Robert Tucker

Personal information
- Born: March 24, 1857 Frankfort, Kentucky, U.S.
- Died: March 24, 1910 (aged 53) Louisville, Kentucky, U.S.
- Resting place: St. Louis Cemetery Louisville, Kentucky
- Occupation: Trainer

Horse racing career
- Sport: Horse racing

Major racing wins
- Juvenile Stakes (1893,1894) Latonia Derby (1893, 1901) Montgomery Handicap (1893) Brookdale Handicap (1896) Parkway Handicap (1896) Sheepshead Bay Handicap (1896) Belles Stakes (1902) Kentucky Oaks (1904) Waldorf Stakes (1904) Youngster Stakes (1904) Brighton Handicap (1904) Flying Handicap (1904) Manhattan Handicap (1904) Sapphire Stakes (1904) Tennessee Derby (1904, 1905) Travers Stakes (1904) Undergraduate Stakes (1904) Advance Stakes (1905) Phoenix Stakes (1905) Brighton Junior Stakes (1905) Montauk Stakes (1905) Withers Stakes (1906) American Classics wins: Kentucky Derby (1905)

Significant horses
- Accountant, Agile, Broomstick, St.

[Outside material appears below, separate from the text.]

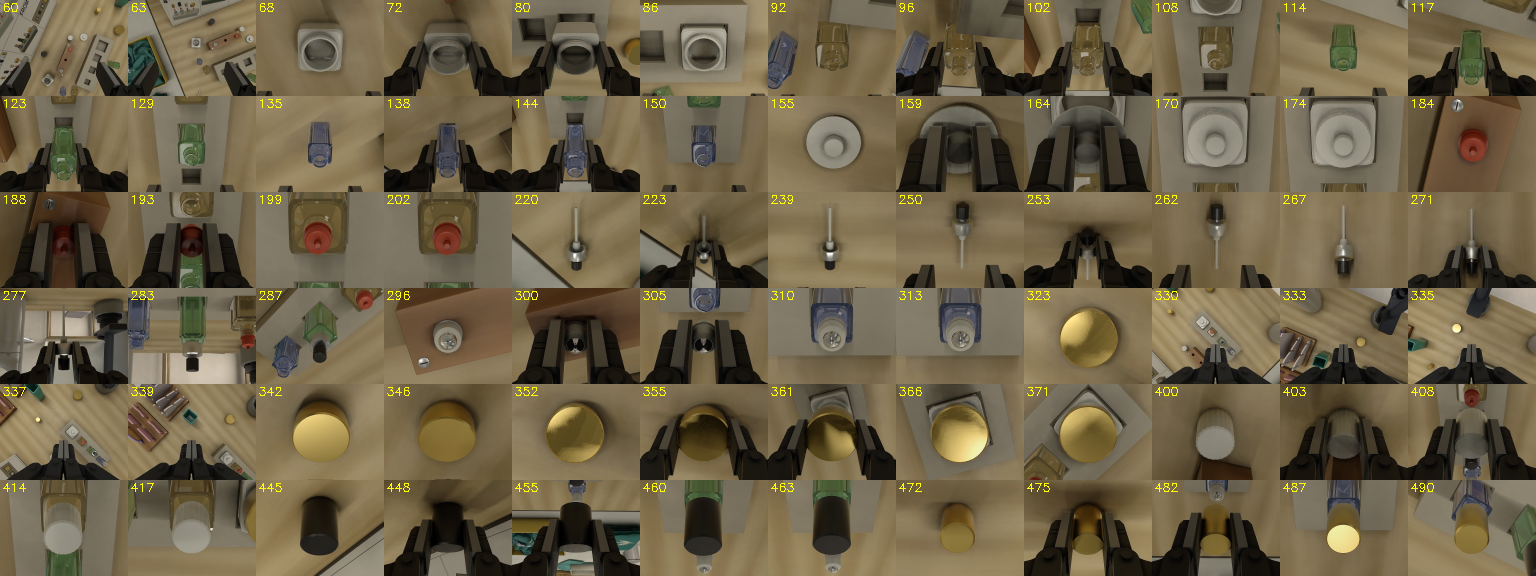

Maxim

= Robert Tucker (horse trainer) =

Robert Tucker (March 24, 1857 - March 24, 1910) was a trainer of Thoroughbred racehorses best known for winning the 1905 Kentucky Derby and the Tennessee Derby with the colt Agile for owner Samuel S. Brown.

Among his other clients, Robert Tucker trained for Charles Fleischmann, founder of Fleischmann Yeast Company.

Robert Tucker died of heart failure in Louisville, Kentucky on his fifty-third birthday and was buried in Louisville's St. Louis Cemetery.